The HCES could have a different effect when resource or technology costs diverge from the assumptions used in the Reference case. The following section considers the effect of the HCES when applied to different baseline scenarios. Per the request from Chairman Hall, EIA models the effect of the HCES given nine sensitivity scenarios, each of which are described in the introduction to this report.3 Therefore, this section considers eighteen individual model scenarios – nine baseline sensitivity scenarios, and then the HCES under each of those scenarios. For the purpose of presenting the material in a digestible format, most of the discussion and Figures 10, 11, 12, and 14 below focus on the impact of the HCES, which is always described in reference to a specific corresponding baseline scenario. For example, the impact of the HCES on electricity prices in the low-cost nuclear case compares electricity prices under the HCES in the low-cost nuclear scenario to electricity prices in the low-cost nuclear case without the HCES. This approach isolates the effect of the policy from the underlying scenario assumptions. For this reason, the HCES cases with the highest or lowest impact on a given indicator do not necessarily reflect the cases that yield the highest or lowest level of that indicator. Tables B2 through B5 provide results for levels in all of the sensitivity cases.

The HCES causes coal-based generation to decline significantly in all sensitivity cases (Figure 9). In 2009, coal plants provided 45 percent of total power generation. However, by 2025 the share of generation from coal ranges from 22 percent to 27 percent in the HCES sensitivity cases, versus 41 percent to 46 percent in the base cases. The fall continues after 2025, when the share ranges from 10 percent to 20 percent in 2035 in the HCES sensitivity cases, versus 37 percent  to 44 percent in the base cases. Of the HCES sensitivity cases, the highest share for coal occurs in the high-cost natural gas HCES case, while the lowest occurs in the high-cost coal HCES case. The HCES has the greatest impact – or causes the greatest reduction in coal-fired generation – in the low-cost renewable sensitivity case.

Figure 9. HECS Impact on Carbon Dioxide Emissions (CES Emissions - Baseline Emissions).

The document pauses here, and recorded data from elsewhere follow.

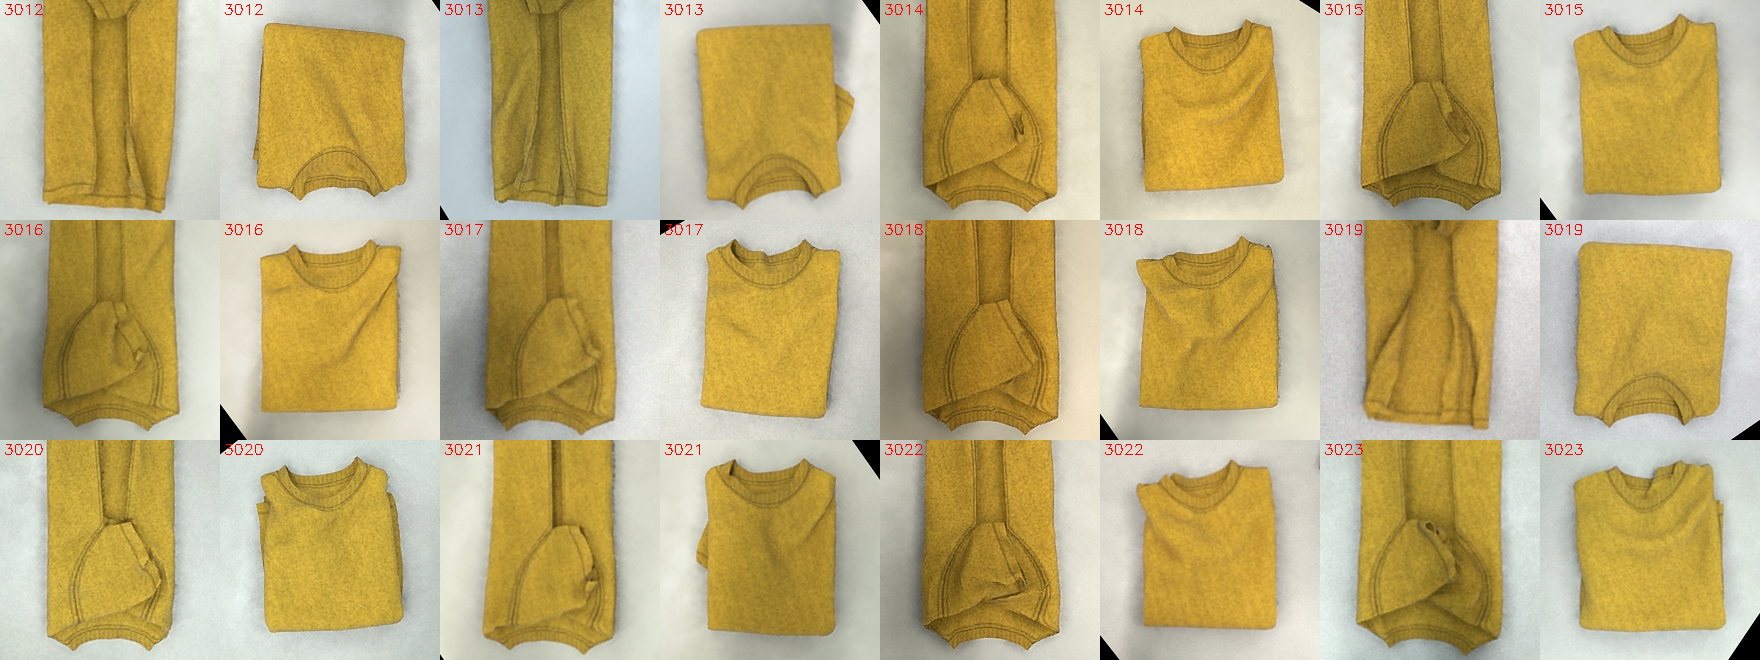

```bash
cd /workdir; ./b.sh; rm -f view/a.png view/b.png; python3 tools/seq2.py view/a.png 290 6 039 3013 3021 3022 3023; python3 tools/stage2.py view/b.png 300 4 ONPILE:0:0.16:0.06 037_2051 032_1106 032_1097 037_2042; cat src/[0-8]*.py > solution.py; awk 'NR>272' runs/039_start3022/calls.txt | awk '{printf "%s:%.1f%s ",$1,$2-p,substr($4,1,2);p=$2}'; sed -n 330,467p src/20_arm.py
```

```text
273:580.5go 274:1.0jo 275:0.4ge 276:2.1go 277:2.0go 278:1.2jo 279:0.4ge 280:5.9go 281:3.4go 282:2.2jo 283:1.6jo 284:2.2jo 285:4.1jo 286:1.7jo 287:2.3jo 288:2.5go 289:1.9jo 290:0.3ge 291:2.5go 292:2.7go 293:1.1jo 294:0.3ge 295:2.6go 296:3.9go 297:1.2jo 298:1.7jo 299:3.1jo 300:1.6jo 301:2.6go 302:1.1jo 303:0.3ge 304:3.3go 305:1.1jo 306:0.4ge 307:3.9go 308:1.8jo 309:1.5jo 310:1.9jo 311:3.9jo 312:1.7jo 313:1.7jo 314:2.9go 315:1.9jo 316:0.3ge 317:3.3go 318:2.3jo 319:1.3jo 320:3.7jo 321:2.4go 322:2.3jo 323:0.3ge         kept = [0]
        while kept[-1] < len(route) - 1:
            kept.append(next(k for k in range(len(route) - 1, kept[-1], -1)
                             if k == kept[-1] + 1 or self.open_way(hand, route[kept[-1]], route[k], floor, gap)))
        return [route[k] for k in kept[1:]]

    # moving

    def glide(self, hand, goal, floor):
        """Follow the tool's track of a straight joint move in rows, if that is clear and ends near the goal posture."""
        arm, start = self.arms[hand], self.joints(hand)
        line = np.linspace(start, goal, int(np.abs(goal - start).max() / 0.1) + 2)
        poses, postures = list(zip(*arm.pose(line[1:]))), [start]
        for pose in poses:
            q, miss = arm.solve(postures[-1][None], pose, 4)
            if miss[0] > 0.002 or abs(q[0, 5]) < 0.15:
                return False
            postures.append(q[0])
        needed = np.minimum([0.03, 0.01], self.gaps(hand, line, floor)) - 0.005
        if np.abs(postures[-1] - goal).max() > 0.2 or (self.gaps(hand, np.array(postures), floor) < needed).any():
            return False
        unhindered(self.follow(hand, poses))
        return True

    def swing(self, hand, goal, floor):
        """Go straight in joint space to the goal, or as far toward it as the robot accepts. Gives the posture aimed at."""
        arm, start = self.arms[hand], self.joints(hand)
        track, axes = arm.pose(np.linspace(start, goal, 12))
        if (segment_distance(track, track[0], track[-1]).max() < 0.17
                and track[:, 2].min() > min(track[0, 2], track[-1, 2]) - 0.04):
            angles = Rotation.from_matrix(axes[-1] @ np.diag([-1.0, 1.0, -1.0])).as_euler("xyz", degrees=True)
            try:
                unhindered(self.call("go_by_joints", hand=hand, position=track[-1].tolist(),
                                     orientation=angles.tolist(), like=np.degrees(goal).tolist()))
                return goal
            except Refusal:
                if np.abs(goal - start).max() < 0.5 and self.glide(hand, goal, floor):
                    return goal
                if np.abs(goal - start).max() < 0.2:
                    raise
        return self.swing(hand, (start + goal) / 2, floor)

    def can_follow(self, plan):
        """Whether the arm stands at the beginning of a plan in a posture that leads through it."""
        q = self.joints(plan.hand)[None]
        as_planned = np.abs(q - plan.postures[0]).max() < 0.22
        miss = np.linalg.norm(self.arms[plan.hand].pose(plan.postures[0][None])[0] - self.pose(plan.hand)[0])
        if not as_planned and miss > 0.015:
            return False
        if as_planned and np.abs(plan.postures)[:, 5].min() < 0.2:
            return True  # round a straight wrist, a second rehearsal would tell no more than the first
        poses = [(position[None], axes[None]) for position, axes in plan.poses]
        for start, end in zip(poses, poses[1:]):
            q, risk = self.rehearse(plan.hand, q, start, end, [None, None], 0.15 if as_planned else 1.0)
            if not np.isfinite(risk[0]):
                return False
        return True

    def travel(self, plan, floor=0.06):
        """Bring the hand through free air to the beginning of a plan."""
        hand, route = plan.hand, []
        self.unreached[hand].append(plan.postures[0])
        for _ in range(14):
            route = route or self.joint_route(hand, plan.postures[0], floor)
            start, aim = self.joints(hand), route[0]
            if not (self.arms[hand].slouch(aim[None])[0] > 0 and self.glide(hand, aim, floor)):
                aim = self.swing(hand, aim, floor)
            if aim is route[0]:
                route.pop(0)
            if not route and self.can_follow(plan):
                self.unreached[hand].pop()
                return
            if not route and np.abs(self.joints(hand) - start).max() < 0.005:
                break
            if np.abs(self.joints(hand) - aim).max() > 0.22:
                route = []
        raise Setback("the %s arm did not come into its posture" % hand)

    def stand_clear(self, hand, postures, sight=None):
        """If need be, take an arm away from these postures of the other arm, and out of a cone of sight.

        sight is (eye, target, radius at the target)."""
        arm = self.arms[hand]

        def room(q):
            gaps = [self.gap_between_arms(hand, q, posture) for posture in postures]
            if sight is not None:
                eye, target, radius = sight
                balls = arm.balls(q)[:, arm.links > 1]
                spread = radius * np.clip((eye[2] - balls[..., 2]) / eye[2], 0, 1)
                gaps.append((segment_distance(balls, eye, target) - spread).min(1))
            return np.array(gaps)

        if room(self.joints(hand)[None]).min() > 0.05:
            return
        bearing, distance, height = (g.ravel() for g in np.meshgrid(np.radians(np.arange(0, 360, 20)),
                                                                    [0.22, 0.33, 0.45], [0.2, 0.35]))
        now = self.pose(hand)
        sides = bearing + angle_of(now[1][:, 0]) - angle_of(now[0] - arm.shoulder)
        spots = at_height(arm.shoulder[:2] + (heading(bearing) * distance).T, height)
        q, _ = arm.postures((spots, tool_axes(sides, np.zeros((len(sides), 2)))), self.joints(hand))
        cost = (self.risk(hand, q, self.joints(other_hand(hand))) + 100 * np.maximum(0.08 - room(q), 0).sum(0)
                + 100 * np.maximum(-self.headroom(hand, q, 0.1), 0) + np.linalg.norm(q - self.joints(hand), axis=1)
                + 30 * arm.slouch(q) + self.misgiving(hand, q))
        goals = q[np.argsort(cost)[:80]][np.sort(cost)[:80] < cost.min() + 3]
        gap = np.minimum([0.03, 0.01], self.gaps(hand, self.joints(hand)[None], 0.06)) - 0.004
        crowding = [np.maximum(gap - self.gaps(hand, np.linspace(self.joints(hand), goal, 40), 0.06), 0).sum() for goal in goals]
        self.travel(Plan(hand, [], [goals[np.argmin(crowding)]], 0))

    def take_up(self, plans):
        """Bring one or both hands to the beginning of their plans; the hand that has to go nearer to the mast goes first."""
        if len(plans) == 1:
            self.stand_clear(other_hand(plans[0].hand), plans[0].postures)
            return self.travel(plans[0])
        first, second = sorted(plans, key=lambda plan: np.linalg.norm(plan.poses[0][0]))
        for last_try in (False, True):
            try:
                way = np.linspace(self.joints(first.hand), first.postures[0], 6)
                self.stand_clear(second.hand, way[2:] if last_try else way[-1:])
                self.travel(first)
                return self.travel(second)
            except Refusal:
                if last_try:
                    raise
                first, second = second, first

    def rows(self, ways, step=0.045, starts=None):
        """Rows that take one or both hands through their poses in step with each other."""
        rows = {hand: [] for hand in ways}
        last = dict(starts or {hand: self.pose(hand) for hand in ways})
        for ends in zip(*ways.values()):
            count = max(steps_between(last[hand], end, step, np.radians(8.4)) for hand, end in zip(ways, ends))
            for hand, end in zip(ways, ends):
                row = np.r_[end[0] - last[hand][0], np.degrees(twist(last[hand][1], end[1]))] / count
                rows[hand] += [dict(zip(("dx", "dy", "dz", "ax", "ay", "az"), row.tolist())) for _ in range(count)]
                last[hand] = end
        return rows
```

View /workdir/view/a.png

In contrast to the situation for coal, natural gas generation and non-hydroelectric renewable generation each increase significantly in the HCES sensitivity cases. However, there is significant variation in their share of total generation, depending on the underlying assumptions about their costs and the costs of other technologies. The share of generation coming from natural gas in the HCES sensitivity cases in 2035 varies from 32 percent to 44 percent, compared to 23 percent to 29 percent in the base cases. Among the HCES sensitivity cases, the highest share for natural gas occurs in the high-cost coal HCES case, while the lowest share occurs in the low-cost nuclear HCES case. Natural gas generation is most significantly impacted by the HCES in the high-cost nuclear case, where natural gas generation under the HCES exceeds the base case by 51 percent. The share of generation coming from non-hydroelectric renewables in the HCES sensitivity cases in 2035 varies from 11 percent to 26 percent – again, well above the 8 percent to 11 percent range of the base cases. The highest share occurs in the low-cost renewable HCES case and the lowest shares occur in the high-cost renewables and low-cost nuclear HCES cases. However, the impact of the HCES on the non-hydroelectric renewable generation is greatest in the low-cost renewable sensitivity case, in which non-hydroelectric renewable generation under the HCES exceeds the base case level by 118 percent.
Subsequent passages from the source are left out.